Detto che, a parte regolamenti del Wto (l’Organizzazione mondiale del commercio) di difficile applicazione, non esistono parametri oggettivi per distinguere tra genuina competitività e concorrenza sleale, si può notare come l’eccesso di capacità industriale cinese sia anch’esso un sottoprodotto di dinamiche socio-economiche interne (in questo caso alla Cina) che vengono esternalizzate, non sotto forma di dazi ma di prezzi iper-competitivi.

La necessità di mantenere un certo regime di crescita, indispensabile alla stabilità politica del “regime”, fa infatti sì che la Cina debba continuare a produrre a ritmi serrati. Ritmi che determinano una sovracapacità tale per cui Pechino è, in alcuni settori, potenzialmente in grado di rifornire da sola l’intero pianeta.

Il problema è che la domanda cinese, stantia per diverse ragioni, non può assorbire che in minima parte la produzione interna che ha, dunque, necessità di trovare copioso sfogo al di fuori. Paradossalmente tutto ciò ha l’effetto di esasperare il “China panic” e di contribuire al clima culturale e ai problemi socio-economici che – insieme a considerazioni più razionali e strategiche – hanno spinto l’America verso il neo-protezionismo.

La posizione europea

Usa e Cina appaiono oggi intrecciate in un complesso loop (un tempo si parlava non a caso di Chimerica), in cui le caratteristiche e i problemi delle rispettive società si riflettono in politiche industriali e commerciali con impatti globali, multi-sistemici e con un potenziale non trascurabile di escalation geopolitica.

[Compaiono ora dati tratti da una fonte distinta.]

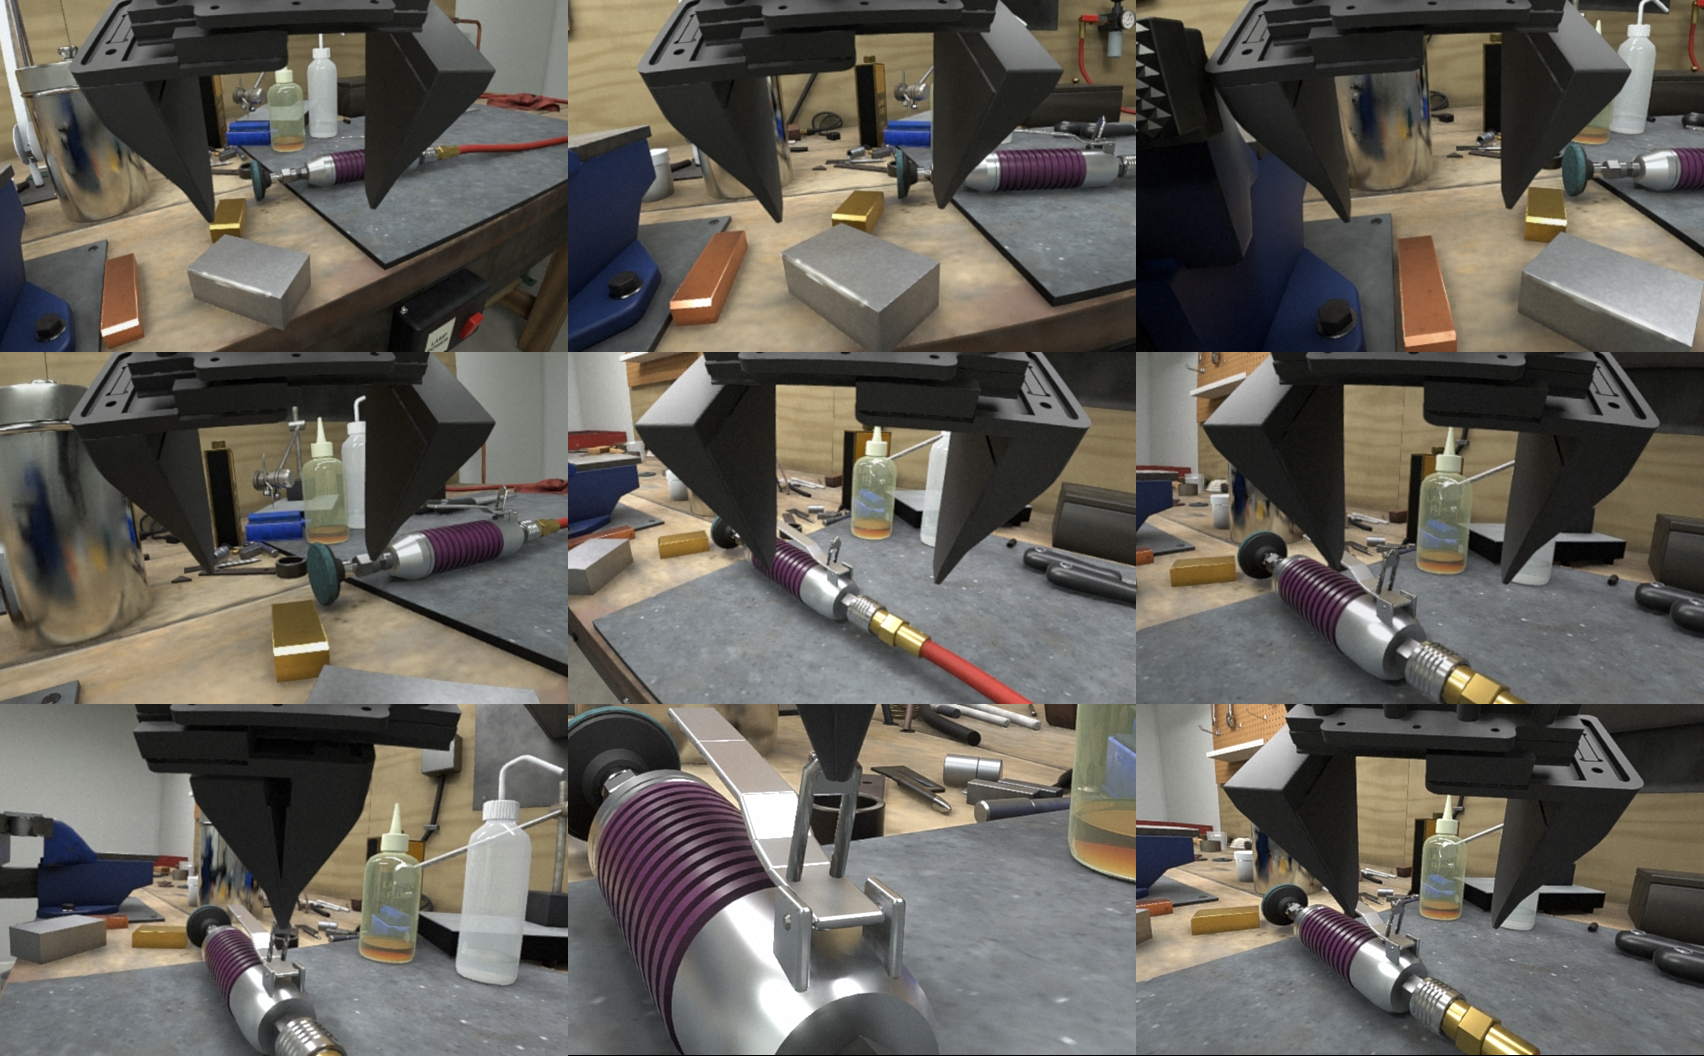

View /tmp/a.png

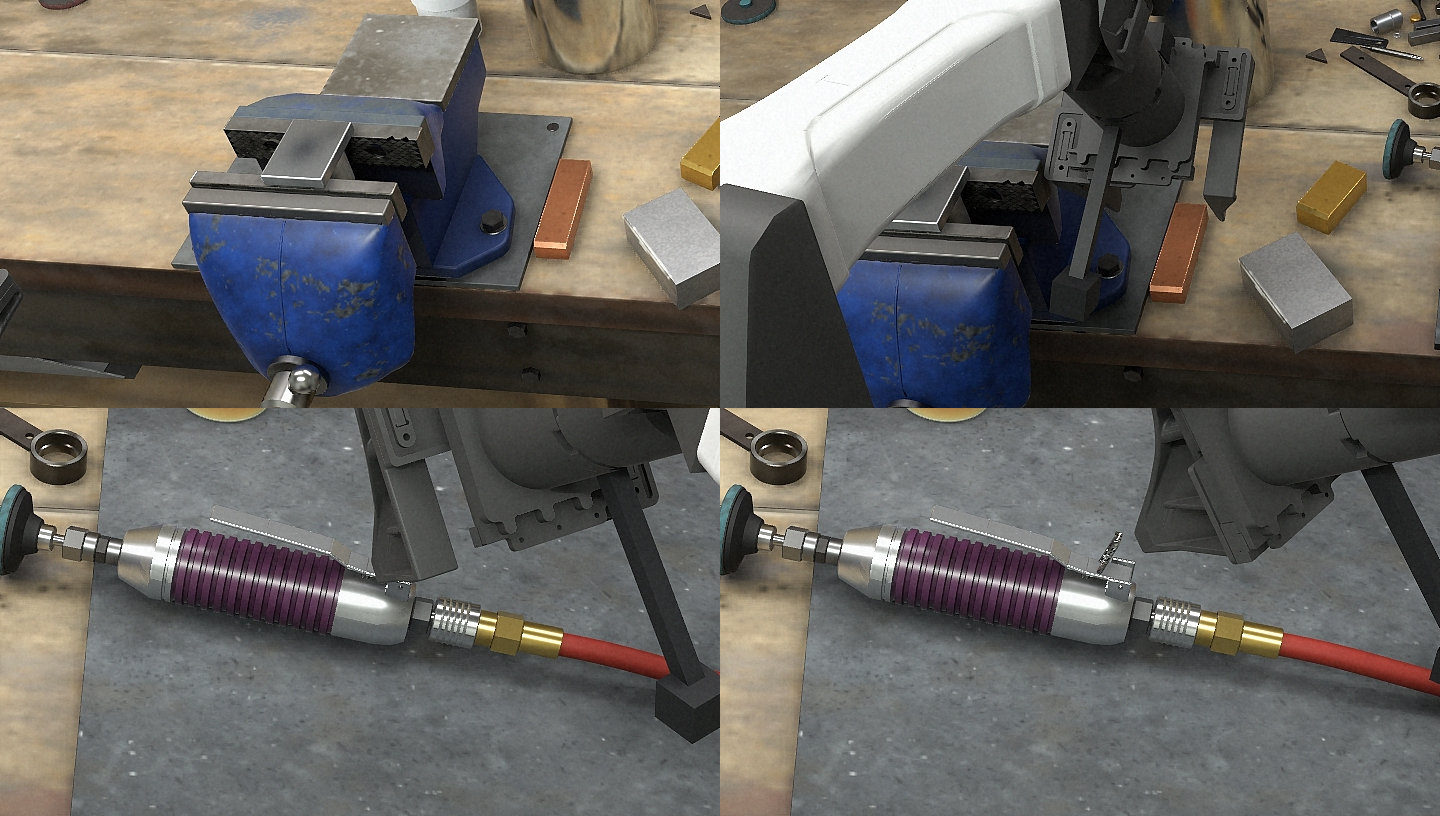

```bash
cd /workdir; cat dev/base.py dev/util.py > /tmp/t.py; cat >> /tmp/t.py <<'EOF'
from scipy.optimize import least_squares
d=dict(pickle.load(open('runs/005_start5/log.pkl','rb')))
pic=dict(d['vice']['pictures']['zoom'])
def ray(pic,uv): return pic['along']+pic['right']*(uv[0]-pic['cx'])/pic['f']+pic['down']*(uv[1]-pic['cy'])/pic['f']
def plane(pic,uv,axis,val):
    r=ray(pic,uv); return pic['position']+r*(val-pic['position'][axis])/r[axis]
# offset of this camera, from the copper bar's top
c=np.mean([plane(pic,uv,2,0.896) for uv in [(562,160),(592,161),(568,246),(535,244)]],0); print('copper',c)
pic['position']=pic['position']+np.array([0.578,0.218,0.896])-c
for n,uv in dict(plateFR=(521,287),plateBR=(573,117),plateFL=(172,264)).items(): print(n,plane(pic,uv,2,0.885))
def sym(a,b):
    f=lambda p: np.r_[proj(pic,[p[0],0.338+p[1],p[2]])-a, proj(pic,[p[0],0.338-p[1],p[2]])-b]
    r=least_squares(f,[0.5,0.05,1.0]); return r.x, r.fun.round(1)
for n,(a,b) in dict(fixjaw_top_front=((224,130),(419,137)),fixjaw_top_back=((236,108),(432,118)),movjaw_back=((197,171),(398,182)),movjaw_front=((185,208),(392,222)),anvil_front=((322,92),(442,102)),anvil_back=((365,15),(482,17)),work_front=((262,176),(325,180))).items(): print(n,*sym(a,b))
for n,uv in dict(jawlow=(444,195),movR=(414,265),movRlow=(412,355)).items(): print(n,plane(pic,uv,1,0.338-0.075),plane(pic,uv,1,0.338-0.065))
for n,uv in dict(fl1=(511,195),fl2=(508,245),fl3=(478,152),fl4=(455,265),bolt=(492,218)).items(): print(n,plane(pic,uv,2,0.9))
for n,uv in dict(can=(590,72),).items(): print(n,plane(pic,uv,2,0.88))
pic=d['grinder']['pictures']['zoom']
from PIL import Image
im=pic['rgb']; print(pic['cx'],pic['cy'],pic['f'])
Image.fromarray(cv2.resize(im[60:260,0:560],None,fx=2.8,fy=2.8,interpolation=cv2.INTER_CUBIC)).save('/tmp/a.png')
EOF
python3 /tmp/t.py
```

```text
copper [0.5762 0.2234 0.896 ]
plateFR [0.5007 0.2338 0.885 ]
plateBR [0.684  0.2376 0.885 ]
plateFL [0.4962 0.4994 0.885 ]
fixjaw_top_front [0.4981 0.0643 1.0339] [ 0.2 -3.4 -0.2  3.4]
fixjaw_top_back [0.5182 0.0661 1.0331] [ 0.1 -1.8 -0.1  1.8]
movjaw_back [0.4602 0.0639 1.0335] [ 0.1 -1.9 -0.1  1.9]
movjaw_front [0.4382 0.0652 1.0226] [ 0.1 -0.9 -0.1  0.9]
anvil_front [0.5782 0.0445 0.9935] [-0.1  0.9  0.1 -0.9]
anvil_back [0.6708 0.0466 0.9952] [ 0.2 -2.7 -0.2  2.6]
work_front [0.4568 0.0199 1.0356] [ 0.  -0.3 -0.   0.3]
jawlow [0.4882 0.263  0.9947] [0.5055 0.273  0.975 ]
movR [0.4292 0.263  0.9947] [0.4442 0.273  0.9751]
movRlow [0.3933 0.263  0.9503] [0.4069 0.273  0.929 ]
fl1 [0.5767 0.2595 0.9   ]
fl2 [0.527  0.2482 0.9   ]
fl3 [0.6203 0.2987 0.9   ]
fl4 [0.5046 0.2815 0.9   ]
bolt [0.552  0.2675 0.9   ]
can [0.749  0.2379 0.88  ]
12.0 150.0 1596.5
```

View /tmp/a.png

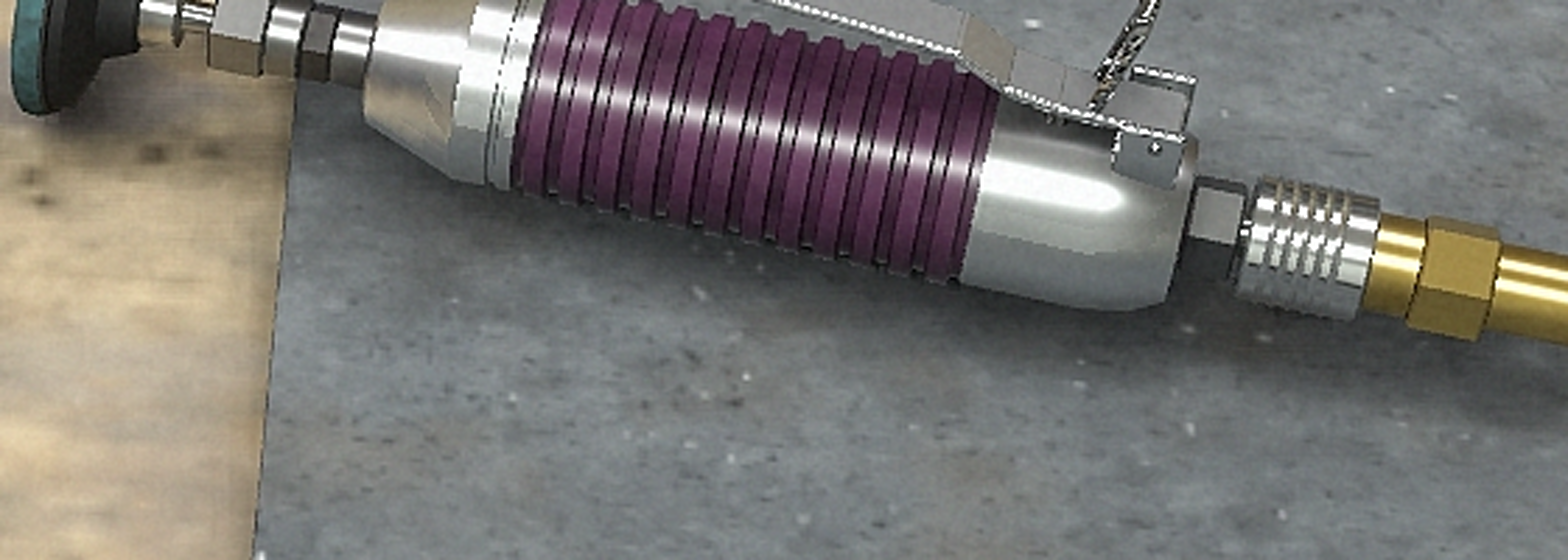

Nel mezzo si trova l’Europa che, aldilà dei ricorrenti richiami all’autonomia, pare incerta. A settembre Bruxelles ha lanciato un’investigazione per valutare la legittimità dei sussidi cinesi nell’Ev. Il verdetto è atteso a breve ma i bene informati prospettano l’introduzione di una tariffa al 30 per cento sugli import cinesi.

La percentuale non è casuale ma in ossequio a regole del Wto che sia Cina sia Stati Uniti ormai ignorano bellamente. Il fatto è che, in assenza di una corrispondente politica industriale a livello d’Unione, tale tariffa rischia di penalizzare solo i consumatori europei e rivelarsi insufficiente a proteggere aziende e lavoratori dalla crescita dei marchi cinesi dell’Ev in Europa. Una crescita che, venuto meno il mercato Usa, minaccia di divenire ancora più impetuosa nei prossimi anni (si prevede una penetrazione al 20 per cento entro il 2027).

I timori tedeschi

Dietro alle incertezze dell’Unione europea si celano i timori della Germania che, per bocca del premier Olaf Scholz, la scorsa settimana ha ricordato che i «costruttori europei (leggasi: tedeschi) hanno molto successo sul mercato cinese».

Corollario: non possono rischiare di venire tagliati fuori, in caso di ritorsioni di Pechino. Sull’altro versante ci sono i francesi, con quote meno interessanti in Cina, che vedono l’avanzata dei cinesi come una minaccia e stanno facendo pressioni su Brussels per giungere a una decisione il prima possibile.

Anche nel caso dell’Europa le tariffe non paiono dunque solo scelte di politica commerciale ma il riflesso di disfunzionalità proprie, e profonde, dell’Unione, in questo caso poste a un livello più istituzionale e rappresentativo che direttamente sociale o economico. Celiando, si potrebbe concludere che, in questi anni Venti, valga sempre più il motto: dimmi che tariffa vuoi e ti dirò chi sei.